Home Education Understanding the Concept of Hard Fork

Understanding the Concept of Hard Fork

There are many technical terms associated with the world of cryptocurrency and blockchain technology. A hard fork is one of the prominent terms that is often used by experts and crypto developers and the term is quite interesting in its logic and usability. To understand what a hard fork is, we must know what a fork stands for.

Fork and Hard Fork

A fork can be defined as an event in the world of cryptocurrency that goes on to split the protocol followed by the existing software into two different co-existing versions. These forks are often planned by developers, but some of the forks may also happen accidentally. The good thing is that most of the time, these forks do not have any destabilizing effect on the blockchain network. The requirement of forks arises when the developer wants to add some new features to the existing blockchain to make it more user-friendly or advanced in operating procedures.

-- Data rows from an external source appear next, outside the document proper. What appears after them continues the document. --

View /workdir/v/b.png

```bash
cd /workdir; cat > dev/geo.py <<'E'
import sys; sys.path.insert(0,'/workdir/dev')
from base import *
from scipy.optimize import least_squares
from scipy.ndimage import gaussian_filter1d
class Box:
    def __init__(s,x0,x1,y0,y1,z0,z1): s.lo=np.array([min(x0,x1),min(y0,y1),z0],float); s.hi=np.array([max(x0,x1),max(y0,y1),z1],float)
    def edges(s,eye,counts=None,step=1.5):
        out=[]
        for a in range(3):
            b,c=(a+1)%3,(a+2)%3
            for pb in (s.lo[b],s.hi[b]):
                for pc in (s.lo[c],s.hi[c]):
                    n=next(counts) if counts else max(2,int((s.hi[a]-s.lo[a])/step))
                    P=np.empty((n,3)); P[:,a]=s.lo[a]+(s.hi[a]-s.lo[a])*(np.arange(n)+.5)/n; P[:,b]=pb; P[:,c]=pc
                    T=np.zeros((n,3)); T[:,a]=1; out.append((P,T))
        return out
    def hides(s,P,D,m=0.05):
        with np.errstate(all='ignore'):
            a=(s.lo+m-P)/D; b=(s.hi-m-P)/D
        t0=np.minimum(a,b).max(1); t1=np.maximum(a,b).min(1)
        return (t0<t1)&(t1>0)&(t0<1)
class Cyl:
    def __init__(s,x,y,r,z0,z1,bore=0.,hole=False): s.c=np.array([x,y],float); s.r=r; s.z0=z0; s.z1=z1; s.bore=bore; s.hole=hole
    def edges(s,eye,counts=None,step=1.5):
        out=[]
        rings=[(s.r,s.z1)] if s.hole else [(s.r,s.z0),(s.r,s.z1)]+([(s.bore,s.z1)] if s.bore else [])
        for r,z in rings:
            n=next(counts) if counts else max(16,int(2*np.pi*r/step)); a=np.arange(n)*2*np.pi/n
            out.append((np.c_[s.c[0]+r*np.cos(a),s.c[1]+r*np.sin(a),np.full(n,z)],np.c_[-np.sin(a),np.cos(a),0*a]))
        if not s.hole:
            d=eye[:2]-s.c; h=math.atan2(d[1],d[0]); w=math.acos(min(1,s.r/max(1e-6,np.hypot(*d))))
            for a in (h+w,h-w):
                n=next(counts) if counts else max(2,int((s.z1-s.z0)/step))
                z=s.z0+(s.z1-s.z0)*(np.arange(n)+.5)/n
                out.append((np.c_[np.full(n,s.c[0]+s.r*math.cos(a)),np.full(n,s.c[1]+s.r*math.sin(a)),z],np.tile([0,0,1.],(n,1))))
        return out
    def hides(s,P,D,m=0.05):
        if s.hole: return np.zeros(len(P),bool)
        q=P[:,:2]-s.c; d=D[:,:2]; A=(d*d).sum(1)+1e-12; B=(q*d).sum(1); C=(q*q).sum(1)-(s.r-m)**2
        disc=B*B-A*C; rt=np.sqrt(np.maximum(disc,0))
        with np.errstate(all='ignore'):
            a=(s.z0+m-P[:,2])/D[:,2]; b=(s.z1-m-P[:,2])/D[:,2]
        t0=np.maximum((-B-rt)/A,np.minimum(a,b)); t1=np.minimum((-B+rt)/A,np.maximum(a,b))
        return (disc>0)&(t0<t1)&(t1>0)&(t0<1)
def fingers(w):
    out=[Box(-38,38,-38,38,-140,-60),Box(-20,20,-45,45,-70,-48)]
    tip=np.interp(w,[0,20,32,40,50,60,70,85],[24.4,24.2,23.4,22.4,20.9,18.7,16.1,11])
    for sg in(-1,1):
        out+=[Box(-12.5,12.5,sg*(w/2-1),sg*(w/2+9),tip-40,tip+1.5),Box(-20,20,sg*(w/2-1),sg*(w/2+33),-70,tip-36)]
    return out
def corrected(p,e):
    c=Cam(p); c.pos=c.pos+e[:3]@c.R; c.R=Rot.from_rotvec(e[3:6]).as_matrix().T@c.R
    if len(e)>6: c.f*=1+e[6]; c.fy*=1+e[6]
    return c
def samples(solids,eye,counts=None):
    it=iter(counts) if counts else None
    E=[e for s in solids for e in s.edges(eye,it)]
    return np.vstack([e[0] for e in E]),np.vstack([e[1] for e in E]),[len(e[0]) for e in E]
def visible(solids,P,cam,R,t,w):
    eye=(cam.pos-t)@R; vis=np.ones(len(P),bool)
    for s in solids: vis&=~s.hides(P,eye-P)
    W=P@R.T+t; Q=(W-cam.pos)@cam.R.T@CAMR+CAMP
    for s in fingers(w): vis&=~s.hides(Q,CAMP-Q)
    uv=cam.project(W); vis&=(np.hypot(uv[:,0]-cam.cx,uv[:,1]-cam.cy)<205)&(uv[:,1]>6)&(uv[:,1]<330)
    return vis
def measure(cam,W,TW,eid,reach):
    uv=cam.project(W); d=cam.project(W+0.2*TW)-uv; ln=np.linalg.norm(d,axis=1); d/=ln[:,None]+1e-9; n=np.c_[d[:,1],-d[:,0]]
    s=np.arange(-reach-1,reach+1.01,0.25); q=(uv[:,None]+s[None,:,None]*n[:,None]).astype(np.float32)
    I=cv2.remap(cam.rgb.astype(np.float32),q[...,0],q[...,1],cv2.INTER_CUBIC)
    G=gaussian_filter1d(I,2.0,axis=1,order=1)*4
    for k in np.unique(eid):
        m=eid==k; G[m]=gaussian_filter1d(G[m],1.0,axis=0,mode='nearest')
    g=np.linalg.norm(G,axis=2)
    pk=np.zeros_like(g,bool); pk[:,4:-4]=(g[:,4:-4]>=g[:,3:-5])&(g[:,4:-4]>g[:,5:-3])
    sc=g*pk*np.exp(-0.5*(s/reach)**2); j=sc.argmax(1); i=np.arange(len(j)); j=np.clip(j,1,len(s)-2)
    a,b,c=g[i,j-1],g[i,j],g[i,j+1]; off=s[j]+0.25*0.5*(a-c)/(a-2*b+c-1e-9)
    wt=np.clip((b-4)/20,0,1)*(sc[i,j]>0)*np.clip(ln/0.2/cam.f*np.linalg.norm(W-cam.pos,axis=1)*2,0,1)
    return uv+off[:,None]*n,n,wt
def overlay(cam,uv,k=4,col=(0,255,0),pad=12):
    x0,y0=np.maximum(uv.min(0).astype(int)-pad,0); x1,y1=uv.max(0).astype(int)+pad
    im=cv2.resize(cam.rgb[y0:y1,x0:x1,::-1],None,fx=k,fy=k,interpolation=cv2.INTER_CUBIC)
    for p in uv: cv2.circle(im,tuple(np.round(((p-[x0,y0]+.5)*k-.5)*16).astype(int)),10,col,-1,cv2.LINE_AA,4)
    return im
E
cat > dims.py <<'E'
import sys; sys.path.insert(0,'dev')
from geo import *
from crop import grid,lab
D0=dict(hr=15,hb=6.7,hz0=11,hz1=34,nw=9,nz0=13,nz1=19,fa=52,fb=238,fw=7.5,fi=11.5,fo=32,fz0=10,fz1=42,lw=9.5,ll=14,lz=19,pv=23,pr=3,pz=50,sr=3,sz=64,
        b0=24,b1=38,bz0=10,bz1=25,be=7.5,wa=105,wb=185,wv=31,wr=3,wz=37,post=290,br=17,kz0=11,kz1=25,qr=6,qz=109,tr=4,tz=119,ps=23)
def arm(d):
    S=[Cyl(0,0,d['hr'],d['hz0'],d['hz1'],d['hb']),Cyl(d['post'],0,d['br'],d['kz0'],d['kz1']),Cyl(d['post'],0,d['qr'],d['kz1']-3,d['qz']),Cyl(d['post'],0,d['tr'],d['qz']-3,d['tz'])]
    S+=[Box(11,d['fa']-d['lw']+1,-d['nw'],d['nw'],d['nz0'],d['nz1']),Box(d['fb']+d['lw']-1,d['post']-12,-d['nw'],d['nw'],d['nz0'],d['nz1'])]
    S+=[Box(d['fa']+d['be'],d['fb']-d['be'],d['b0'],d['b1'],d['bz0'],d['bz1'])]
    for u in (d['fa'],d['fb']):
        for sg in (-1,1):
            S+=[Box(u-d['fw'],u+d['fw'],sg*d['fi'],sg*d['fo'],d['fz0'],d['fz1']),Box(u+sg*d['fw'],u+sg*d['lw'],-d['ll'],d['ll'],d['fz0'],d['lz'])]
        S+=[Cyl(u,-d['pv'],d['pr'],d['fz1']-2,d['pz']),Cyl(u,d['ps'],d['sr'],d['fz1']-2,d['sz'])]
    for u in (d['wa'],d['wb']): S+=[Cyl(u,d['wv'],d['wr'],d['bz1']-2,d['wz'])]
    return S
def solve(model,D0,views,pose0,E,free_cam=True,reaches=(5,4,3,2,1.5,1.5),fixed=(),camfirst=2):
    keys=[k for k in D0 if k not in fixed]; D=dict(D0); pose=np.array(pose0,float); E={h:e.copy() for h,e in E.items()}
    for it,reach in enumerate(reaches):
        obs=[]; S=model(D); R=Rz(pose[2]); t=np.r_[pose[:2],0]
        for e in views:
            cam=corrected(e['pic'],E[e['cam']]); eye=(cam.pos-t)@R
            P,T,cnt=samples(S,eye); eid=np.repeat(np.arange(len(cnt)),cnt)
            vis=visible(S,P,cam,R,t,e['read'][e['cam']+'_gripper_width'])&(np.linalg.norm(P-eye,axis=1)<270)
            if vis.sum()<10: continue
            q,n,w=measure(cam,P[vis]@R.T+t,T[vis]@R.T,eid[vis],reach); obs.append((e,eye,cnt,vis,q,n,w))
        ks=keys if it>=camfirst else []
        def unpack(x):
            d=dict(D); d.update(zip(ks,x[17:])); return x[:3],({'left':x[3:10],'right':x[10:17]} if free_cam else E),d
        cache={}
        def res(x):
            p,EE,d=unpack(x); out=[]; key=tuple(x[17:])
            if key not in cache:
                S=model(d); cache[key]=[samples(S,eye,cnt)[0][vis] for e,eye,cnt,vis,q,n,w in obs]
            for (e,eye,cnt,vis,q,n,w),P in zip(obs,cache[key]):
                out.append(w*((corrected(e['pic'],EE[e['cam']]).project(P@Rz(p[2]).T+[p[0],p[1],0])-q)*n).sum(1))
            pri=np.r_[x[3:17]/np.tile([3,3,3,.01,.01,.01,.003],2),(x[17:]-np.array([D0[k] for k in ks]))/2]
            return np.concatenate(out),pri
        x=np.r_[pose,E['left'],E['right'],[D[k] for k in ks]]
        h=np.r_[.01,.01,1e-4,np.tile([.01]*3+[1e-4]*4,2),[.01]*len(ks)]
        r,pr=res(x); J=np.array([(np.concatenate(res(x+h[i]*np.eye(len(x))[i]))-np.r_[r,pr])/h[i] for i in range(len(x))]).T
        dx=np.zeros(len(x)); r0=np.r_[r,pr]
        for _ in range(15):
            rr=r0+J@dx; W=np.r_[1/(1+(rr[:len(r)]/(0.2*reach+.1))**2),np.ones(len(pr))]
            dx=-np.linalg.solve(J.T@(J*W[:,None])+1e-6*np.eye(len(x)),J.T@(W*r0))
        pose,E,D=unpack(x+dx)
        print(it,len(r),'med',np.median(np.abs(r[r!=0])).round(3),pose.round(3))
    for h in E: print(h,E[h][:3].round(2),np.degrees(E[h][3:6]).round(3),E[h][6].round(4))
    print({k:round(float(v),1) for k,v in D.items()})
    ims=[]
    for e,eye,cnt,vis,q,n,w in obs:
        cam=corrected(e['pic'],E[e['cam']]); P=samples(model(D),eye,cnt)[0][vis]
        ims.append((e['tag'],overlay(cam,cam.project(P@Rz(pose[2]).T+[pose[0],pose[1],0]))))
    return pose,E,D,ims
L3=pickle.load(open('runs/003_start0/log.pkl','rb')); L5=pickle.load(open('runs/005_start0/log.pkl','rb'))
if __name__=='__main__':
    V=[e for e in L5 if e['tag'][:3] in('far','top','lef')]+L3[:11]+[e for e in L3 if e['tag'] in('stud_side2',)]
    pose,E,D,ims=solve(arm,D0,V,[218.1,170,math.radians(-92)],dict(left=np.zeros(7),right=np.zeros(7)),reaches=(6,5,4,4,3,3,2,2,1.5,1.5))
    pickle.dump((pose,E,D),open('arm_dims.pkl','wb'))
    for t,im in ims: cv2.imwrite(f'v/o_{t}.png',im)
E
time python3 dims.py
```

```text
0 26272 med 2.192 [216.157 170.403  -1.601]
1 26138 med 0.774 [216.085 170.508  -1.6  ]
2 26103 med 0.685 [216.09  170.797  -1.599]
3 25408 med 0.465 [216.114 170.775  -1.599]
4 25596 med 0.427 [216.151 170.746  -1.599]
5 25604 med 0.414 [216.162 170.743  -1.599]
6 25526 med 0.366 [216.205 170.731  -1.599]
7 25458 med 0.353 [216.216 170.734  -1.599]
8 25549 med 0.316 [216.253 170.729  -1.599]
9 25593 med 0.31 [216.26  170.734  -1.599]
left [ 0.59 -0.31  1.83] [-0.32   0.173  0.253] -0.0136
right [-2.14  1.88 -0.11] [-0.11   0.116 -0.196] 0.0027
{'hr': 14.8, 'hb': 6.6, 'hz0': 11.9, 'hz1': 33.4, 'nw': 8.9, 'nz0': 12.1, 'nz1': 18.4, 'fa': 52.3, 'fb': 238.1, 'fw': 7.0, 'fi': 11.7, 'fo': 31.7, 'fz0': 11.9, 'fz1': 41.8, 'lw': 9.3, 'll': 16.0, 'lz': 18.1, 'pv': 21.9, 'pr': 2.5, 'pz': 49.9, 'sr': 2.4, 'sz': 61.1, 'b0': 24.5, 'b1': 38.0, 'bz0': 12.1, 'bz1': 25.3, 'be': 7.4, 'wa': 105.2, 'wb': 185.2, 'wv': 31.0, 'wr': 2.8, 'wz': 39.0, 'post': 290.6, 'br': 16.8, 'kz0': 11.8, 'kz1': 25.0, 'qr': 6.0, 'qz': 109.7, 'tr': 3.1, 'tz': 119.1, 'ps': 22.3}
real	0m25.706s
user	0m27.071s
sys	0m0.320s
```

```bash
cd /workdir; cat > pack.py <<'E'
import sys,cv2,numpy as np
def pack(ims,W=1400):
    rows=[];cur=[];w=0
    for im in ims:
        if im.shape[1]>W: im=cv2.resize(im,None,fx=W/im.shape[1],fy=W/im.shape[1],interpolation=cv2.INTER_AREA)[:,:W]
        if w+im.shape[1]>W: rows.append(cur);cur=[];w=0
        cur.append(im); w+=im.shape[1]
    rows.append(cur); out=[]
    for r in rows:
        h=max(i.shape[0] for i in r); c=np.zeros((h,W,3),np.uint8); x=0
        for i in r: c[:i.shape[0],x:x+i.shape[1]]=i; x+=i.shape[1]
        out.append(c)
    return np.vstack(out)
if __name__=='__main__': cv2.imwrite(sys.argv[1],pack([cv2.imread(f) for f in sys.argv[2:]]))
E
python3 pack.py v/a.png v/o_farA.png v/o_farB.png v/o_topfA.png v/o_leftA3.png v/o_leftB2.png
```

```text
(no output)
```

A hard fork can be defined as an event when a cryptocurrency splits into two different parts. The developers change the existing codes of the cryptocurrency, which essentially results in two versions of the coin – new version and old version. While in the soft fork, the emphasis is to make two versions of the coin compatible, the hard fork does just the opposite thing. The hard fork makes the two existing versions of the software incompatible to each other.

Real-World Examples

Take, for instance, Bitcoin Cash, which is a hard fork of the Bitcoin. Bitcoin Cash was created as a result of a hard fork after which two different assets – Bitcoin and Bitcoin Cash – came into existence. These two have their own value and are totally different right from their activation blocks to asset values. This essentially means that one cannot send Bitcoin Cash on the blockchain of Bitcoin and vice-versa. This is because the blockchain-related to Bitcoin Cash and Bitcoin are completely different as developers have added different codes in both of the blockchains to make them incompatible to each other, the event which is termed as a hard fork.

It is also important to notice that not every hard fork result in a new digital asset or a coin. Some hard forks are meant only to make software incompatible. For example, the hard fork of ethereum known by the name Byzantium has been created to make software incompatible rather than creating a new version of ethereum coin. Byzantium came as an essential upgrade for the software and once it is installed, the older versions of the blockchain became incompatible to the digital asset. But note that even after Byzantium, only ethereum is in existence as a digital asset which contrasts sharply to the case of Bitcoin where hard fork resulted in two digital assets – Bitcoin Cash and Bitcoin. In sum, a hard fork is related to the software and ultimately, it boils down to the codes used by the developer that define the direction and result of the hard fork.